Pengalaman menetap, studi, dan bekerja di Singapura selama sekitar 10 tahun, tidak bisa dipungkiri, telah menjadi bagian yang sangat signifikan dan tidak terlupakan dalam hidup saya. Perjalanan hidup ini tentunya penuh dengan warna-warni, naik turun, tawa dan air mata. Yang pasti, perjalanan ini telah membentuk saya menjadi pribadi yang luas, tangguh, fleksibel, dan sekaligus berpendirian teguh.

Pertimbangan Bidang Studi

Seperti layaknya seluruh siswa-siswi yang akan lulus SMA, saya tentunya berharap bisa masuk dalam universitas “terbaik” menurut bayangan saya. Saya mengincar negara Singapura, dan universitas-universitas negeri di sana (NTU, NUS, SMU). Memang SMA saya bukanlah SMA favorit dari sisi prestasi akademik di Indonesia. Namun saya sangat menghargai relasi personal yang dibangun dengan teman-teman dan guru-guru. Untuk menutupi kekurangan kesiapan tes masuk universitas-universitas bergengsi tersebut, saya menempuh program bimbingan belajar di luar sekolah selama kira-kira 2 tahun. Apa mau dikata, saya tidak masuk dari satu pun universitas tersebut. Sebenarnya ini adalah fakta yang lumrah/normal.

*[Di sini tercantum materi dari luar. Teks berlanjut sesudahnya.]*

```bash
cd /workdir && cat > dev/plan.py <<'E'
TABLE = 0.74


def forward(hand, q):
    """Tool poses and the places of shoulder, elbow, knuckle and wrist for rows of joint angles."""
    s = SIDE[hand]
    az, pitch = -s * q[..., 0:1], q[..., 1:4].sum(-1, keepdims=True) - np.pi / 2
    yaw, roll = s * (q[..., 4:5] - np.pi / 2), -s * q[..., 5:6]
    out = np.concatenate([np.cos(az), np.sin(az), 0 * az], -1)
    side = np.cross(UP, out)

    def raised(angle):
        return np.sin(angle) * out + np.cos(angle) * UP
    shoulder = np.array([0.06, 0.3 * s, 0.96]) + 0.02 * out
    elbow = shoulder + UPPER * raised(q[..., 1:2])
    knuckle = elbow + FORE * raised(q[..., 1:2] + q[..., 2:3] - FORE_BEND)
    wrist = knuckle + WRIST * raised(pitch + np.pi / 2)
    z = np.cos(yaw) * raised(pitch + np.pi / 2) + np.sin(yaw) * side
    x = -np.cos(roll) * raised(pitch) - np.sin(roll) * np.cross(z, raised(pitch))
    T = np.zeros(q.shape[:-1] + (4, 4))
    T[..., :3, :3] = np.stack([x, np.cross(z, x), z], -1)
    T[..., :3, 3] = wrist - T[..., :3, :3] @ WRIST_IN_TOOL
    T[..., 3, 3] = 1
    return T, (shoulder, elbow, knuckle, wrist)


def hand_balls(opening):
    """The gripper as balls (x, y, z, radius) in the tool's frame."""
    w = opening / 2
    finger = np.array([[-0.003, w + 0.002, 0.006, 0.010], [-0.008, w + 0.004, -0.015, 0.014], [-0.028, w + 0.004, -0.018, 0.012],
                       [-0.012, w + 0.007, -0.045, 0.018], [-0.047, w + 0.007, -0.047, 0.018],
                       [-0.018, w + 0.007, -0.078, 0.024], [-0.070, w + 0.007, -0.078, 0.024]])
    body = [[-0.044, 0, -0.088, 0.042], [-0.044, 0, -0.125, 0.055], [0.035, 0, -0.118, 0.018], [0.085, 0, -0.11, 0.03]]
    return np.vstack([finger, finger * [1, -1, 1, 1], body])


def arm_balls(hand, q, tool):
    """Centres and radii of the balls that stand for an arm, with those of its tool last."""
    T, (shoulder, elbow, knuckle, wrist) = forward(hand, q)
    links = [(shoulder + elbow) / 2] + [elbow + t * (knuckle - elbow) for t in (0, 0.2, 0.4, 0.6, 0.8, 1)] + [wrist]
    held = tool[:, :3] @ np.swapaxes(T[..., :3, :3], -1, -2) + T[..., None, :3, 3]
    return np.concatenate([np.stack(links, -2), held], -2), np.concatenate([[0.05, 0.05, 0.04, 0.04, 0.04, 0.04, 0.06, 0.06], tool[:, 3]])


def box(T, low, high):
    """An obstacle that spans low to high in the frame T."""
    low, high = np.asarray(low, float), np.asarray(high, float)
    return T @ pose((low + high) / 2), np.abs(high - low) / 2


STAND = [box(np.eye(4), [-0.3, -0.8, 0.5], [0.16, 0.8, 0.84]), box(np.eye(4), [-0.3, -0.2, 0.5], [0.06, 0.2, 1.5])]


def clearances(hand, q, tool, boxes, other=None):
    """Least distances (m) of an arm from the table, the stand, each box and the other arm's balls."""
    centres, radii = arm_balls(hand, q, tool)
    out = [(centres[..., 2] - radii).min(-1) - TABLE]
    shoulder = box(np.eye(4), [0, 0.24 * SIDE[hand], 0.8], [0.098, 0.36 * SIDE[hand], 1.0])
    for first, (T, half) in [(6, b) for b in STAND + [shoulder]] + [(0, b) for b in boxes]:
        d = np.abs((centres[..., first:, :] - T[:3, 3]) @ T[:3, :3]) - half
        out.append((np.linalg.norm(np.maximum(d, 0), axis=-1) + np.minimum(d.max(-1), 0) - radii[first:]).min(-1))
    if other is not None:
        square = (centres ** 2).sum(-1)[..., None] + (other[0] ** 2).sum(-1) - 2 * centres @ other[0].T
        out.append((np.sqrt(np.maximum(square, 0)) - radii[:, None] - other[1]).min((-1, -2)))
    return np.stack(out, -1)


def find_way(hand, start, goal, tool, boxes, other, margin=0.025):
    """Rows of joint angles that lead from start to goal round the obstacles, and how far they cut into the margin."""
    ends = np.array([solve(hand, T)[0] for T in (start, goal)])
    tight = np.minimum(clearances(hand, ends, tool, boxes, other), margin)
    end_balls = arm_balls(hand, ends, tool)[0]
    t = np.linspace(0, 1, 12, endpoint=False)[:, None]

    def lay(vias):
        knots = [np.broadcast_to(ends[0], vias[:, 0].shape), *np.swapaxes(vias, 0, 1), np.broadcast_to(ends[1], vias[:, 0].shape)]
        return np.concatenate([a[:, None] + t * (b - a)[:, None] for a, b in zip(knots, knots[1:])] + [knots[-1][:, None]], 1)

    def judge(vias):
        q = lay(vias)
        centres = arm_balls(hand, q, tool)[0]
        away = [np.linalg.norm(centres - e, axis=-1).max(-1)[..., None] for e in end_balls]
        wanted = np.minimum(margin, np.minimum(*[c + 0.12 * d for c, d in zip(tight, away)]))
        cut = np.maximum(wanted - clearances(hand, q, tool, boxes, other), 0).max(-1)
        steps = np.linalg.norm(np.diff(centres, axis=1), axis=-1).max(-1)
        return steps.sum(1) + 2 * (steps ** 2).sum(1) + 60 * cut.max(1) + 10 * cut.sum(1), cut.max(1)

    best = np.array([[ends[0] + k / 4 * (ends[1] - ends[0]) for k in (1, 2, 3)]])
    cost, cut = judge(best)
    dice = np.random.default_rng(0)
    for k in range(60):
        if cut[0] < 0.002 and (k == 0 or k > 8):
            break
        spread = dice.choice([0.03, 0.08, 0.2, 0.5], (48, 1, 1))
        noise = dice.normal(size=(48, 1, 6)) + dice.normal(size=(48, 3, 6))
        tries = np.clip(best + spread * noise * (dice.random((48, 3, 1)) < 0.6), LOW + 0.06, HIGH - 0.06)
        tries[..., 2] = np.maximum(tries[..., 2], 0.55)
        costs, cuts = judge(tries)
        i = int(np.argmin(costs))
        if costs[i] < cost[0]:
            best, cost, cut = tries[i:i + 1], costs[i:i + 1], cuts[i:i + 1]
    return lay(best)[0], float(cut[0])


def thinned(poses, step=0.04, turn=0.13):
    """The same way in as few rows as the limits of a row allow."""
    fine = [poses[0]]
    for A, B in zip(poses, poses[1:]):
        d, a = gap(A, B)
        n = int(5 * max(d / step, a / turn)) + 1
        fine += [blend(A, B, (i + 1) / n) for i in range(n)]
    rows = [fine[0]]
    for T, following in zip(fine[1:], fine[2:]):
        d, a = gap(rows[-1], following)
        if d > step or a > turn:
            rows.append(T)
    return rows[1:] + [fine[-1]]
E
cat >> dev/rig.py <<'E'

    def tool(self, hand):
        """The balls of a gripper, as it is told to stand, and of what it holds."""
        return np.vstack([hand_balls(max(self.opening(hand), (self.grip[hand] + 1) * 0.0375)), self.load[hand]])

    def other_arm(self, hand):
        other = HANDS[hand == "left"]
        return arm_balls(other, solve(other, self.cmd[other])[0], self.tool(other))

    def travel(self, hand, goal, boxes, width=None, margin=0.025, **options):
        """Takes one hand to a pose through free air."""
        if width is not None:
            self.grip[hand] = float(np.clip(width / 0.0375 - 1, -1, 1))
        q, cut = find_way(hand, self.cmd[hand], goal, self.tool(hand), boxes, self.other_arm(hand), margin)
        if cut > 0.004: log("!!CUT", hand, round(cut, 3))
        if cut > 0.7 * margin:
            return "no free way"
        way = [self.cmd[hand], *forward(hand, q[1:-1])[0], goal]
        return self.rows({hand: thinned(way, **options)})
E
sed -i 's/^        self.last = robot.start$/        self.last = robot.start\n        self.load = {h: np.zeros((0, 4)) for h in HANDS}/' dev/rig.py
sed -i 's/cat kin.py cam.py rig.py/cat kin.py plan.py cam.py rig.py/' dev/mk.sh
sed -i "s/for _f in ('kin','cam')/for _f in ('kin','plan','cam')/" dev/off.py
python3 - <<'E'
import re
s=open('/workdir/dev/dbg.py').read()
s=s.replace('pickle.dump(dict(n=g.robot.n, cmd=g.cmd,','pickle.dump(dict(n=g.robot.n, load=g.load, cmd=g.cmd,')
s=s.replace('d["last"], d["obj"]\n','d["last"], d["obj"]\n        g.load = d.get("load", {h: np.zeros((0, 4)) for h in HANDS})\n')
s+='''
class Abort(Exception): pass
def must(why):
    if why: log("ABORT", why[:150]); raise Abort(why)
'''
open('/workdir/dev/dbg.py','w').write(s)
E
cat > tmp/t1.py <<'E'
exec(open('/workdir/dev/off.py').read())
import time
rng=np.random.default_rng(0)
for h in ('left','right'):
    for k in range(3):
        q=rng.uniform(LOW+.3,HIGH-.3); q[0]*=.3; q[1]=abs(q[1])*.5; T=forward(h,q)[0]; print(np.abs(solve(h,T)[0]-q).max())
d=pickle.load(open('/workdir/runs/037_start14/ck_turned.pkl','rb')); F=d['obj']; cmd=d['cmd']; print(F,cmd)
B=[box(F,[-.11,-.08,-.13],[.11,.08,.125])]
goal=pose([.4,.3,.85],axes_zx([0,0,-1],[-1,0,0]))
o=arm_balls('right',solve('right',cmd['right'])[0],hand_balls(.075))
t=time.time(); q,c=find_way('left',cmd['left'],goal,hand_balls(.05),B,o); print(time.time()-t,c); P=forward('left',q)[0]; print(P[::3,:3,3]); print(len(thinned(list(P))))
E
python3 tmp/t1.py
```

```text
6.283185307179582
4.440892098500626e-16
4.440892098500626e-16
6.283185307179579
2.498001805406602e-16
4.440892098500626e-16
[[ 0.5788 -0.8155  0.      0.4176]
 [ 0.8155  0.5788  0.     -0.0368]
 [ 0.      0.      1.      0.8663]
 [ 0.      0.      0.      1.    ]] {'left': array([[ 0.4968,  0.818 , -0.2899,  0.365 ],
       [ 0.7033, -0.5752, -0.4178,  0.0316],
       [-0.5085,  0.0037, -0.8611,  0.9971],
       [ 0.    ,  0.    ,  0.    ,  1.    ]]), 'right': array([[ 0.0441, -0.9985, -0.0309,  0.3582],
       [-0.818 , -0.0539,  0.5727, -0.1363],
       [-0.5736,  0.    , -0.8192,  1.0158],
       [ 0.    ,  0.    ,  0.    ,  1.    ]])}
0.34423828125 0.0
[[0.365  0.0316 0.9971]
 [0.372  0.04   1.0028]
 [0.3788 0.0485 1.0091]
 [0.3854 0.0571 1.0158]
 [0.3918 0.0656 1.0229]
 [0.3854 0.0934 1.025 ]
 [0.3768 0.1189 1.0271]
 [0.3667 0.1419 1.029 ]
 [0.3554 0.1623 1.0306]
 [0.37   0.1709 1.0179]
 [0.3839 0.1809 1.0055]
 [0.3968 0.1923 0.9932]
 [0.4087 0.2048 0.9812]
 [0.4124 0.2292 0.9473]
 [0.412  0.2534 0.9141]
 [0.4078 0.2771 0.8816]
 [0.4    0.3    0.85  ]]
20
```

Namun bagi anak muda idealis naif seperti saya waktu itu, kejadian ini cukup memukul saya.

Singkat cerita, akhirnya saya masuk University of Newcastle (Australia) cabang Singapura. Sebenarnya dari sisi bidang studi, tidak ada perubahan dari sisi saya. Sejak awal SMA , saya sudah cukup memiliki pendirian mengenai bidang studi yang akan saya ambil saat kuliah. Bermodalkan kesukaan dan kapasitas saya dalam bidang fisika dan matematika, saya ingin mengambil bidang terkait teknis/engineering. Namun saya juga tahu kalau saya tidak ingin sekedar mendalami suatu hal teknis di belakang layar tanpa interaksi dengan berbagai macam pihak/departmen di suatu organisasi. Saya ingin suatu inovasi/teknik/teknologi bisa diterapkan dan menghasilkan dampak langsung di organisasi dan masyarakat. Dengan pertimbangan seperti demikian, saya tertarik mengambil bidang yang menggabungkan aspek teknologi informasi dan bisnis. Jadilah saya mengambil jurusan Business Information System untuk S1. 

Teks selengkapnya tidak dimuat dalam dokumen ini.